Sharp 85-Inch TV Unveiled at CES 2014

    January 7, 2014
    Brian Powell
    Comments are off for this post.

Early reports from CES 2014 showed that this year might be the year of the humongously-big TV, with Samsung and Vizio both unveiling TV’s topping the 100-inch milestone. Of course, both TV’s feature the newest 4k technology, allowing one to view TV as one has never viewed it before.

That was until Sharp revealed their designs for an 85-inch, 8k television during their CES press conference. This is not the first time Sharp has unveiled an 85-inch 8k television, doing so during last year’s CES. The difference this year, however, is that the model is now less of a prototype / more of a reality, and it offers glasses-free, 3D viewing.

Sharp produced the 85-inch TV alongside Phillips and Dolby. The 8k rating for the TV means that it will be able to handle resolutions measuring 7680 x 4320, which is 16 times more than current, standard HD TV’s. (1080p resolutions being 1920 x 1080.)

That being said, the 85-inch 8k offering from Sharp may be stretching a bit beyond current technological carrying capacity. Much debate has been raised over the past few years concerning whether or not the eye can discern the differences between ultra-high resolutions. Most television producers are currently focusing on furthering the development of 4k resolution televisions (3840 x 2160), a viewing quality which already faces difficulties due to the lack of channel support (due to inadequate technology) from satellite or cable companies.

As it currently stands, most experts agree that one could only notice the increase in viewing quality with an 8k TV if one views it at uncomfortably close distances. If that is the case, the one positive aspect of this offering from Sharp would be the glasses-free (autostereoscopic) 3D viewing capabilities.

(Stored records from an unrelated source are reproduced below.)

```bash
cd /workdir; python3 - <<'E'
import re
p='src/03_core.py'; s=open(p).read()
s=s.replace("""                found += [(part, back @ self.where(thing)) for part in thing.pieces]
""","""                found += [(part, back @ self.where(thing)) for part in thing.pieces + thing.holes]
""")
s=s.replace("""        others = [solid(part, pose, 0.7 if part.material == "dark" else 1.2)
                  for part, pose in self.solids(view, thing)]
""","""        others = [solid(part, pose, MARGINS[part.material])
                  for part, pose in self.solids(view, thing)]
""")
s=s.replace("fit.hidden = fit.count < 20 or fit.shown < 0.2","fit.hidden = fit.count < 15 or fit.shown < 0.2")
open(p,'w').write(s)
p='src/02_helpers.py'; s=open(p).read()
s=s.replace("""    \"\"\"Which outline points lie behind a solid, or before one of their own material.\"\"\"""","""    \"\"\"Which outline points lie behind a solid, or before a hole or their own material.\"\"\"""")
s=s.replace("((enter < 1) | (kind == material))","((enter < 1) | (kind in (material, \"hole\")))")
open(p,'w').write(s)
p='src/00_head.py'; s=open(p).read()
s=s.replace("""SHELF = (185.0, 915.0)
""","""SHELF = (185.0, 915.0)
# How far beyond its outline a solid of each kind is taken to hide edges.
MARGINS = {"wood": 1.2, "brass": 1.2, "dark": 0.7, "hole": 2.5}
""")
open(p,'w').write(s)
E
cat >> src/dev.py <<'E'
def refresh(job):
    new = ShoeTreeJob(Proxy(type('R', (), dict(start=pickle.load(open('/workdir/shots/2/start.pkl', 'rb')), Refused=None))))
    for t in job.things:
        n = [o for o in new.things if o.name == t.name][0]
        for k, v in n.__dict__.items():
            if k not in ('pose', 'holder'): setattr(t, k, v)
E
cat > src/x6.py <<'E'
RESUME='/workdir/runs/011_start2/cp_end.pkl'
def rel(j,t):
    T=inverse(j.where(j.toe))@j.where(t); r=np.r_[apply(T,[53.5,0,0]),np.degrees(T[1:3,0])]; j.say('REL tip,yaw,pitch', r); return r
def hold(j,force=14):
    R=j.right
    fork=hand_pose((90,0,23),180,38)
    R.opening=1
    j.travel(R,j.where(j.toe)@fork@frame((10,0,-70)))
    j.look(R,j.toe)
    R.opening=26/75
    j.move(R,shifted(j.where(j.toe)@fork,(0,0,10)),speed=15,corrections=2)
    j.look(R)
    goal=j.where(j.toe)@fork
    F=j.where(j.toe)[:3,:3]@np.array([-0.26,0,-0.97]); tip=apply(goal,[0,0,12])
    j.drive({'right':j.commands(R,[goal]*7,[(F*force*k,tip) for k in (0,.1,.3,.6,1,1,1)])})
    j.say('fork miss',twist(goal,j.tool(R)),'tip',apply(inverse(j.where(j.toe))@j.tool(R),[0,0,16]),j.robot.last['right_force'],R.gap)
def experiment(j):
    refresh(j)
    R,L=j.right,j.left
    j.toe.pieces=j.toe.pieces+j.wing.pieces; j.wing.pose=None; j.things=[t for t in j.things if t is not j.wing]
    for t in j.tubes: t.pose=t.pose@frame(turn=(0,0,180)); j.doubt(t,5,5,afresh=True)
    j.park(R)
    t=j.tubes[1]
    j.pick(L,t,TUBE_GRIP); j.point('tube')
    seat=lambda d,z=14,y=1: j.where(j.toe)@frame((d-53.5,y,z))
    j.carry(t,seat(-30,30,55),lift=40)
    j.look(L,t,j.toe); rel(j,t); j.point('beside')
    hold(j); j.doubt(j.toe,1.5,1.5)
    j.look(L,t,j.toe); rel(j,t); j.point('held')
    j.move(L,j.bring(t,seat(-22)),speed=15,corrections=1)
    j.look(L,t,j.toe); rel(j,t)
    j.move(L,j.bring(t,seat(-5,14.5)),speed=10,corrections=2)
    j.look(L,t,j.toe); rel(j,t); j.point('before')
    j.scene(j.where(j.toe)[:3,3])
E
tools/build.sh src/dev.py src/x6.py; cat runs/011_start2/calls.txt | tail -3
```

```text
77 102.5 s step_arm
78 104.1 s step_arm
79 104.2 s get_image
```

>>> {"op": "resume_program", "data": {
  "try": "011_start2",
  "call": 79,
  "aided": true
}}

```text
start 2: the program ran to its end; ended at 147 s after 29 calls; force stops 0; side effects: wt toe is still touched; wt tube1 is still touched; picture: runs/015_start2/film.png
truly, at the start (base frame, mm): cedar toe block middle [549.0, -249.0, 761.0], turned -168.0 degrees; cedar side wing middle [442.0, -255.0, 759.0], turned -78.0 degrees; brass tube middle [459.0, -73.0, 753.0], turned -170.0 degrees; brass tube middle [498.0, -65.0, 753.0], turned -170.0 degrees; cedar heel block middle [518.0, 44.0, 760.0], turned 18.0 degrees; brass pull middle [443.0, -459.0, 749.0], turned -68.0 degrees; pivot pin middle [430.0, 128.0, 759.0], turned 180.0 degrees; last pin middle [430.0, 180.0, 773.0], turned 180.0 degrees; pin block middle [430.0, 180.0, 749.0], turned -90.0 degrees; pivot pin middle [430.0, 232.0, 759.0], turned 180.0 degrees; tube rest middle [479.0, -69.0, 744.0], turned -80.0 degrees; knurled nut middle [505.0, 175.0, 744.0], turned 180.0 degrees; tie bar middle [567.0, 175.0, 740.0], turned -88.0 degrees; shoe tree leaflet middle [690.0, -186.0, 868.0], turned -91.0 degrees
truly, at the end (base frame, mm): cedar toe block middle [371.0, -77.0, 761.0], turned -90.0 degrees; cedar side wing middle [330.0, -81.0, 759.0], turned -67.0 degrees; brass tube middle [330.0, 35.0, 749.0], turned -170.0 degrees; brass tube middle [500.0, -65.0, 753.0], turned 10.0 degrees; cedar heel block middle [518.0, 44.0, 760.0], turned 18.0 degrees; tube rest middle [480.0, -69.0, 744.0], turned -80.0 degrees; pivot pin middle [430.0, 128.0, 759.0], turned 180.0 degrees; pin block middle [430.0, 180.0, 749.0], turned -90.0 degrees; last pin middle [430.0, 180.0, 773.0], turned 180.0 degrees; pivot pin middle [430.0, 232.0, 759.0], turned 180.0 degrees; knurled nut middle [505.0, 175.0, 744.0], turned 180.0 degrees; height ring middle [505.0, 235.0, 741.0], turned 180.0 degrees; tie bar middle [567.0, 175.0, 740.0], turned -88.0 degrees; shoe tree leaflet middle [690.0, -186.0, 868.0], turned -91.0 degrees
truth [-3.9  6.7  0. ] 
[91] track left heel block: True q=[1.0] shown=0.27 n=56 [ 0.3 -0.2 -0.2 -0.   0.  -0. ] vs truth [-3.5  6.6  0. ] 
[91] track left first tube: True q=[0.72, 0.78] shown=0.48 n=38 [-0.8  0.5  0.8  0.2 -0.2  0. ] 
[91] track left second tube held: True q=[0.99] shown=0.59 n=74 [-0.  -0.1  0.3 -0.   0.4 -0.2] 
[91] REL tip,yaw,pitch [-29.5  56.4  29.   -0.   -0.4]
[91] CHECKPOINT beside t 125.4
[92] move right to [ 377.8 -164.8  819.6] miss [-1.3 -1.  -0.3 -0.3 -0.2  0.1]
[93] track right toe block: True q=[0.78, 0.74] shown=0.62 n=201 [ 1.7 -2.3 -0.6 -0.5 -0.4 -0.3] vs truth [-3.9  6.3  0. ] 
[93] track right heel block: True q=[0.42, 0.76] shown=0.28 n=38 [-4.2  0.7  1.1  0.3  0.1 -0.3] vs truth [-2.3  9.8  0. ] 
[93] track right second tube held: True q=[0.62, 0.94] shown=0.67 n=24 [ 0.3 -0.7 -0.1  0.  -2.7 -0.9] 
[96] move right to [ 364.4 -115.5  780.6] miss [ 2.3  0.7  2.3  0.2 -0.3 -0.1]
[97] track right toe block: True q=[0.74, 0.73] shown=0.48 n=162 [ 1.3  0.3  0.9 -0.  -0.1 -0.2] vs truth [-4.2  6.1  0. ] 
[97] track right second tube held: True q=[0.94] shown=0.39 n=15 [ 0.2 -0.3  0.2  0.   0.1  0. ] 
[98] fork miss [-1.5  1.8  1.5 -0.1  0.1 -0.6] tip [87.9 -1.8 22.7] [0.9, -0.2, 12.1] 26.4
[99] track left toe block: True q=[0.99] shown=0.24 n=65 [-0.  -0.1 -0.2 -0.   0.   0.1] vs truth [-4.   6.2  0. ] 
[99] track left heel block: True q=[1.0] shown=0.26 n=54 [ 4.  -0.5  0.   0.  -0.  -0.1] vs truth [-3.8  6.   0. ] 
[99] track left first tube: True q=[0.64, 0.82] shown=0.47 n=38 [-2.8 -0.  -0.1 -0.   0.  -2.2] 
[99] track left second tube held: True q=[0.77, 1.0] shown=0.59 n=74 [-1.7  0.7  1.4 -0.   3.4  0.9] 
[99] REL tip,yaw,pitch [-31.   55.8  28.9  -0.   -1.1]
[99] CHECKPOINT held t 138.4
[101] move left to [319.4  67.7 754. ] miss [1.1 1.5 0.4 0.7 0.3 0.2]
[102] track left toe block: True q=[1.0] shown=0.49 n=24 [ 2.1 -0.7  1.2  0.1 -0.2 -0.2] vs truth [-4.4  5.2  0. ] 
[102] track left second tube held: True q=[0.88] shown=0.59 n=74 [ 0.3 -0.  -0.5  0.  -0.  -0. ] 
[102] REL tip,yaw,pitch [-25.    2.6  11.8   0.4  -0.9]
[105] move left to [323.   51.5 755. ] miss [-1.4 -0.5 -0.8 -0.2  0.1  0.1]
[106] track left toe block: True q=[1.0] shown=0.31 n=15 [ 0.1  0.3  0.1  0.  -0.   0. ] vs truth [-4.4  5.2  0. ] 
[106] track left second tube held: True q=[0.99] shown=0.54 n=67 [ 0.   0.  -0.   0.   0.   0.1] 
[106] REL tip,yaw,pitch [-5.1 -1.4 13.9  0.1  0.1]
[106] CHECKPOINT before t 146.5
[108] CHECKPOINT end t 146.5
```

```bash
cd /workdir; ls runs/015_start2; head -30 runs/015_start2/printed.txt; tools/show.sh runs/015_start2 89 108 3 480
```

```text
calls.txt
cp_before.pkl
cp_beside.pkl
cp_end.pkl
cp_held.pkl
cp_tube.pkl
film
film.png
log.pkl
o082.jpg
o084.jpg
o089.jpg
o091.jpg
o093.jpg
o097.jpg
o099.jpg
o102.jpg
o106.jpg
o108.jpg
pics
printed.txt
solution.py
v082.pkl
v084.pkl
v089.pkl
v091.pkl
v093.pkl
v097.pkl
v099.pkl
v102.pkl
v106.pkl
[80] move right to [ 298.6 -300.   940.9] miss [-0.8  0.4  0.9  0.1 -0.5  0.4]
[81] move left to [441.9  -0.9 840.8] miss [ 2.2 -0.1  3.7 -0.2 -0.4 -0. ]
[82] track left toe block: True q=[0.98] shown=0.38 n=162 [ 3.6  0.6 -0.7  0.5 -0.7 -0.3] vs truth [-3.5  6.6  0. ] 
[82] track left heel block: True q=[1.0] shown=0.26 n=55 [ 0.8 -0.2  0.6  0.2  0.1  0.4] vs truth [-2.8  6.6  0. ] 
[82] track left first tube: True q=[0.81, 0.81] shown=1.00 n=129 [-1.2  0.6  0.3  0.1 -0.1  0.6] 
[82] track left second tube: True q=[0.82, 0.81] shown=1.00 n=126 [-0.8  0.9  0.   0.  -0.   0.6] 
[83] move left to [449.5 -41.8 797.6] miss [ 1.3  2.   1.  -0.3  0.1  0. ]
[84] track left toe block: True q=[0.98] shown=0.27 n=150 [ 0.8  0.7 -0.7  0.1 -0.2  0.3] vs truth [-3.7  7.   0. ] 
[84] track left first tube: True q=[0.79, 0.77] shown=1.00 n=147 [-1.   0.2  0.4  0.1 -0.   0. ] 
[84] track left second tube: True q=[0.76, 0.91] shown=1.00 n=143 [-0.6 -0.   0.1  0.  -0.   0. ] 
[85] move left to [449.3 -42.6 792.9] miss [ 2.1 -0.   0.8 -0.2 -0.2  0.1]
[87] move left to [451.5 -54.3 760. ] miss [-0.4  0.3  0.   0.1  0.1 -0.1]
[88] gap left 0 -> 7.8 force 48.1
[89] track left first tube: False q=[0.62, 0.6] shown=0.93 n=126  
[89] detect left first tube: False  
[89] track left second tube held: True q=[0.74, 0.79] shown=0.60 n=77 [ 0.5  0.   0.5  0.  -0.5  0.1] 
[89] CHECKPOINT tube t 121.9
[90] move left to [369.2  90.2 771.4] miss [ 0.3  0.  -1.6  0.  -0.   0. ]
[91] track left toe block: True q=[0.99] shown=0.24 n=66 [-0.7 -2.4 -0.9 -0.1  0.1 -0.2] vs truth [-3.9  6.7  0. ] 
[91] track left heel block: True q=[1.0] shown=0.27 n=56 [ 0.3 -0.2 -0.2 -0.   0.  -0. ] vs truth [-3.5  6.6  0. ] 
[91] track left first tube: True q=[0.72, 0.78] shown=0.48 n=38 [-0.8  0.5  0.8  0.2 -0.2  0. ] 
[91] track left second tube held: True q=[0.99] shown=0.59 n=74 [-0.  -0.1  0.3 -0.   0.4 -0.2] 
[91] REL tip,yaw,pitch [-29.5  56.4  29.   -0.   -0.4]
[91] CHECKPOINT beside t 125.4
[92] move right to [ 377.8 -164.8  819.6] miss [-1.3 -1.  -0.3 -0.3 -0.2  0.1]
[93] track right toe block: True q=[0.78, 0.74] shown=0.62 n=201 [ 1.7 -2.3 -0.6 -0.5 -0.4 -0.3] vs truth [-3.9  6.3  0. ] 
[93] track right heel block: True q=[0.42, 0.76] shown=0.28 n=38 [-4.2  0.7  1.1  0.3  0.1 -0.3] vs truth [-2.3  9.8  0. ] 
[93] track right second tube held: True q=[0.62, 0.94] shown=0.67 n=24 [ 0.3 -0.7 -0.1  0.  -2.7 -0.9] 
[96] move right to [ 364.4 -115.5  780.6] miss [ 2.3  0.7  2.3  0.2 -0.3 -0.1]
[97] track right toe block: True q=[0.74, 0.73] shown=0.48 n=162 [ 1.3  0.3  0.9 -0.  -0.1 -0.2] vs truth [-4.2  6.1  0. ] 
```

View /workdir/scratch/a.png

Fortunately for Sharp, the company has not placed all of its eggs into one basket. During CES 2014, the company also unveiled new products in its Aquos line, the most impressive of which being the Aquos Quattron Plus, a television offering 10 million more subpixels than standard HD televisions. These extra subpixels places the Aquos Quattron Plus at the level between standard HD and 4k, making it a viable viewing option for those with less-deep pockets and being more compatible with current cable and satellite provider technologies.

Sharp Quattron Plus

Images via YouTube

  • http://www.bestworkathomebusiness.info Lee LaCasse

    I was looking at a 60″ might have to change my mind.
    If I can afford it ???

  • James

    Sony has an 84 inch 4K HDTV for only $25,000.

    • Rodrian Roadeye

      I’ll wait until Vizio puts a cheaper one out. lol

  • edward

    sTORY LACKS ONE MAJOR PART……cost????????????????????????

    • Mr Reason

      If you’re going to write in all caps you don’t have to capitalize the first letter. It looks odd when you have a lower case first letter then the rest are caps.

  • Ron

    I think I will wait for the 100″ and pass on this one.

  • http://yahoo Kurt

    Sharp stinks

  • http://yahoo Al Taylor

    I hope there is a practical and economical way to redo and upgrade older movies to at least approach upcoming standards. Otherwise this technology is of far less value to me and would not be something I would necessarily choose to spend many thousands of dollars for. I may change my mind once I get a feel for just how good 4k is, but new technology that excludes enjoyment of yesterday’s best movies is a virtual show-stopper for me.

  • tony

    My friends Vizio 7o” tV looks great from 10 ft away without HDTV even hooked up anymore at 240hz…on Directv Satellite. I asked him whther he was going to get HDTV he says why? So I can make Directv richer… they now want to charge a premium tax of 20 per month just for HD service and 10 a month for an HD DVR as well. He says he would rather do streaming video to his TV or IPAD for only 7.99 a month and he is ready to jettison DTV..

  • http://att.net mike

    I don’t need a 7 foot TV. You could get whiplash trying to watch a tv that big. Enough already.

  • http://none@none.com joe

    The bigger the better. Think about a movie theater. Best seat is when your eyes stay within the screen. Think about the ratio of your seat and screen inside a theater. That’s what is ideal at home.

    I just called amazon to return my Vizio 70″. I was very unhappy with this TV. I bought the 120hz model. Big mistake. So now I’m back in the market.